Startup Guides > SEC And Crowdfunding: Things You Need To Know.
9 Ways the New SEC Crowdfunding Rules Will Affect Your Business
The SEC adopted new crowdfunding rules in late 2015. The following information will help you learn all about the important changes, and what it means to you.
The new SEC crowdfunding rules could be a game-changer for your business, but there's a lot work to be done on your end before you can reap the benefits.
Following these 9 tips will help you understand the new regulations little better:
1. Increased Brand Loyalty
The new crowdfunding rules will tap directly into the hearts of consumers. It's no secret that brands can earn emotional capital from its customers. This is going to take that to the next level. For example, if you use a lot of batteries, which brand are you going to buy - Duracell or the ones you own a little stock in?

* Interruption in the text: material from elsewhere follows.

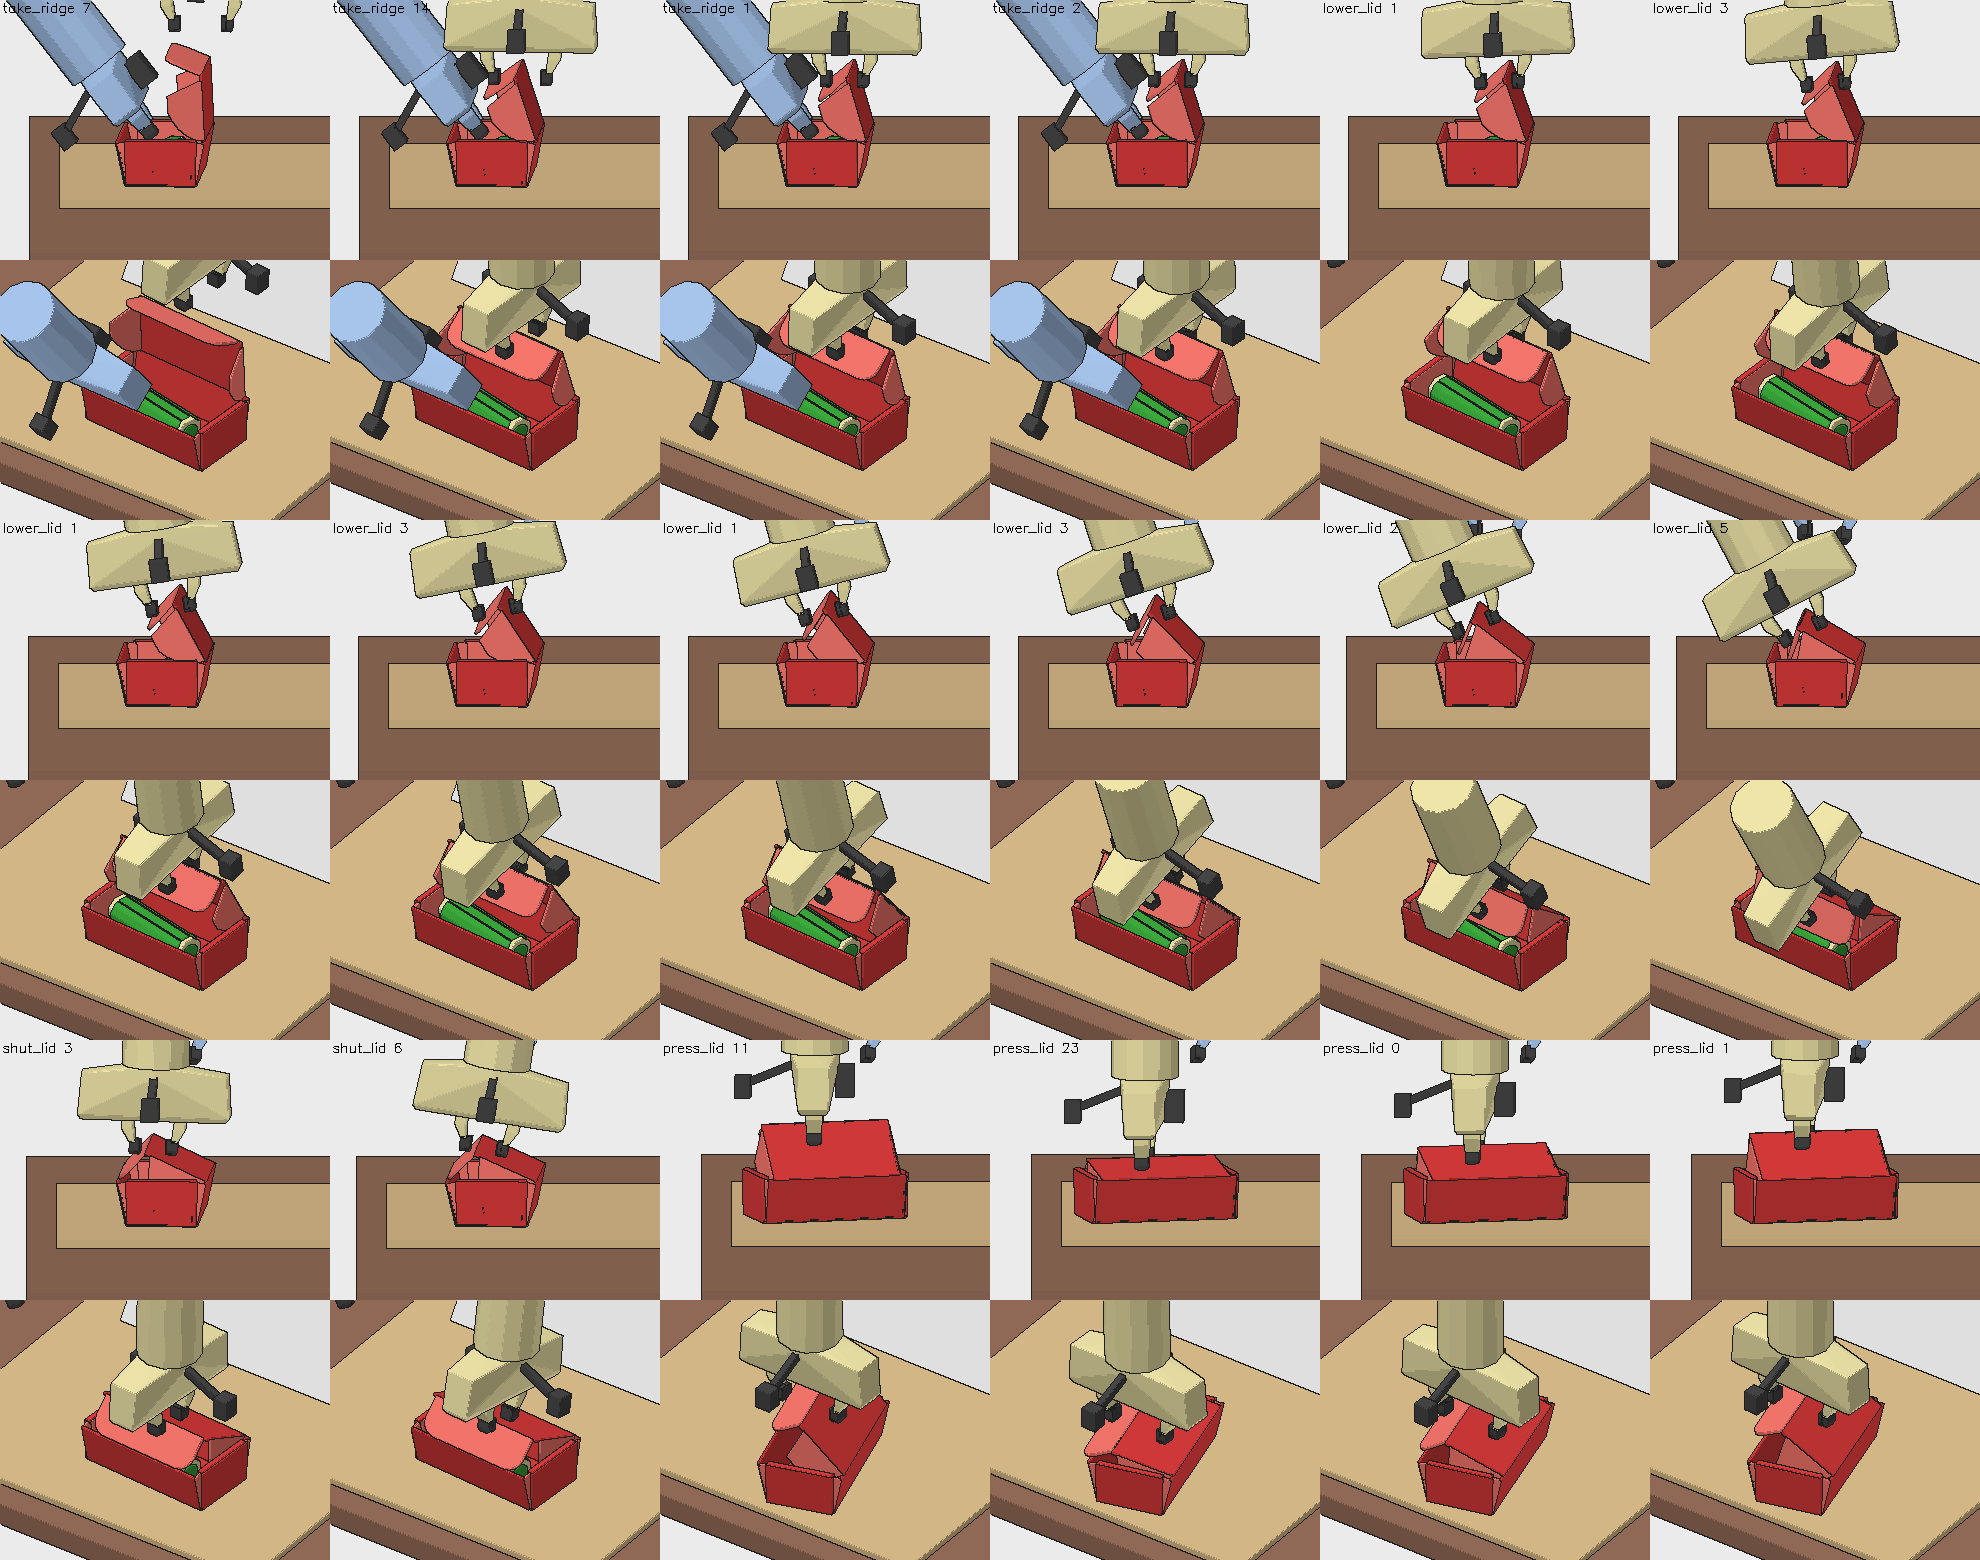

2. Access to Capital with Relaxed Regulatory Requirements
Startups can now access capital markets (to raise up to $1M annually) that used to be only available to public
companies, and they can do this without filing audited financials which are expensive for small businesses. Under the new SEC rules, companies that raise less than $500,000 will only need to provide financial statements certified by their own financial officers. Companies that raise more than $500,000 (for the first time) will need to get their financial statements reviewed by an outside accounting firm but are not required to provide audited financials...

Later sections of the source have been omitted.